Working Paper: NBER ID: w27058

Authors: Scott R. Baker; Stephen Teng Sun; Constantine Yannelis

Abstract: Higher corporate taxes must result in lower payments to shareholders, lower wages, or higher product prices. We study the impact of corporate taxes on barcode-level product prices using linked survey and administrative data. Our empirical strategy exploits the dichotomy between the location of production and the location of sales, providing estimates free from confounding local demand shocks. We find significant effects of corporate taxes on prices with a net-of-tax elasticity of 0.24. We find null effects on prices for firms subject to personal income taxes or to full sales apportionment. Approximately half of corporate tax incidence falls on consumers, suggesting that models used by policymakers may significantly underestimate the incidence of corporate taxes on consumers.
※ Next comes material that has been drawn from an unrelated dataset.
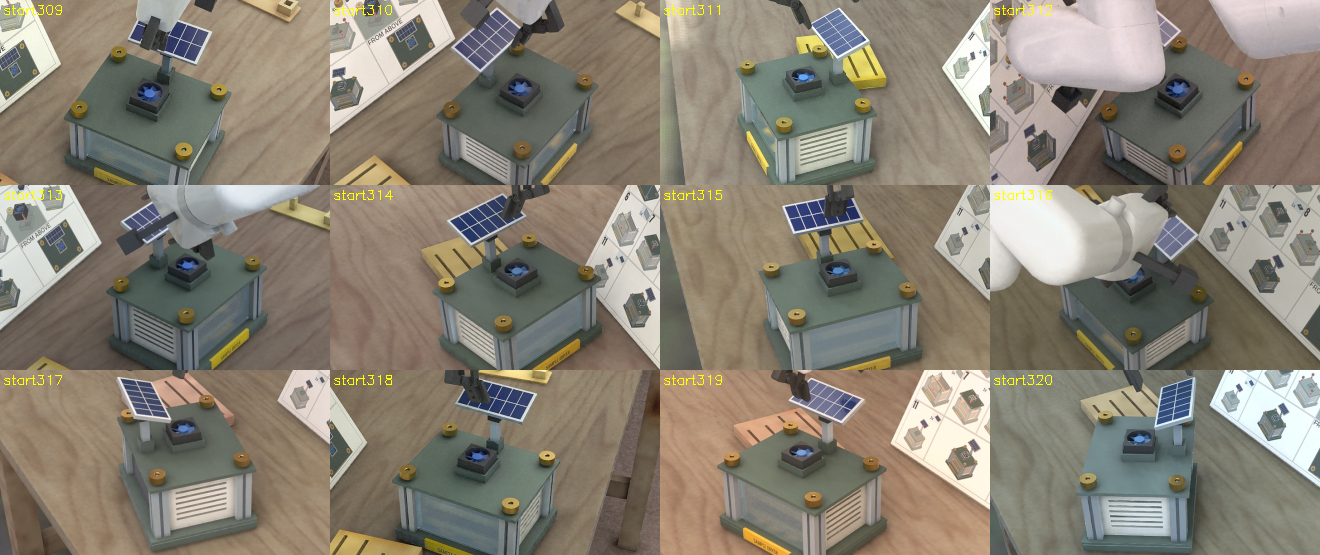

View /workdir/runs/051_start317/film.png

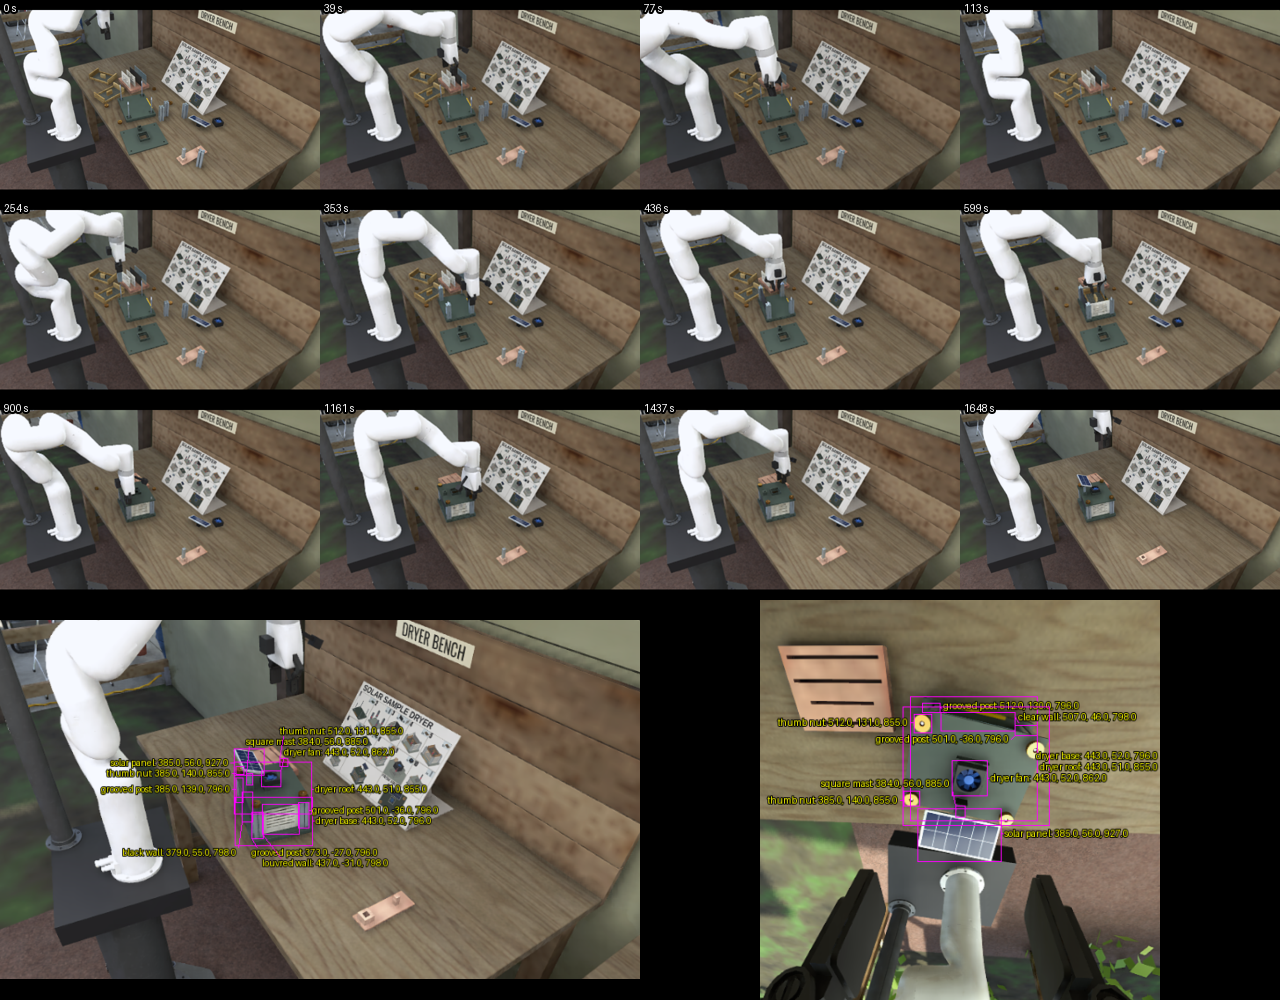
Pass-through is larger for products purchased by high-income households, higher priced goods, and in less competitive markets.

Keywords: Corporate Taxes; Retail Prices; Tax Incidence

JEL Codes: G38; H22; H25


Causal Claims Network Graph

Edges that are evidenced by causal inference methods are in orange, and the rest are in light blue.


Causal Claims

CauseEffect
Corporate taxes (H29)Retail prices (P22)
Corporate taxes (H29)Consumer burden (D11)
Corporate taxes (H29)Worker burden (J32)
Corporate taxes (H29)Shareholder burden (G32)
Corporate taxes (H29)Passthrough to prices (P22)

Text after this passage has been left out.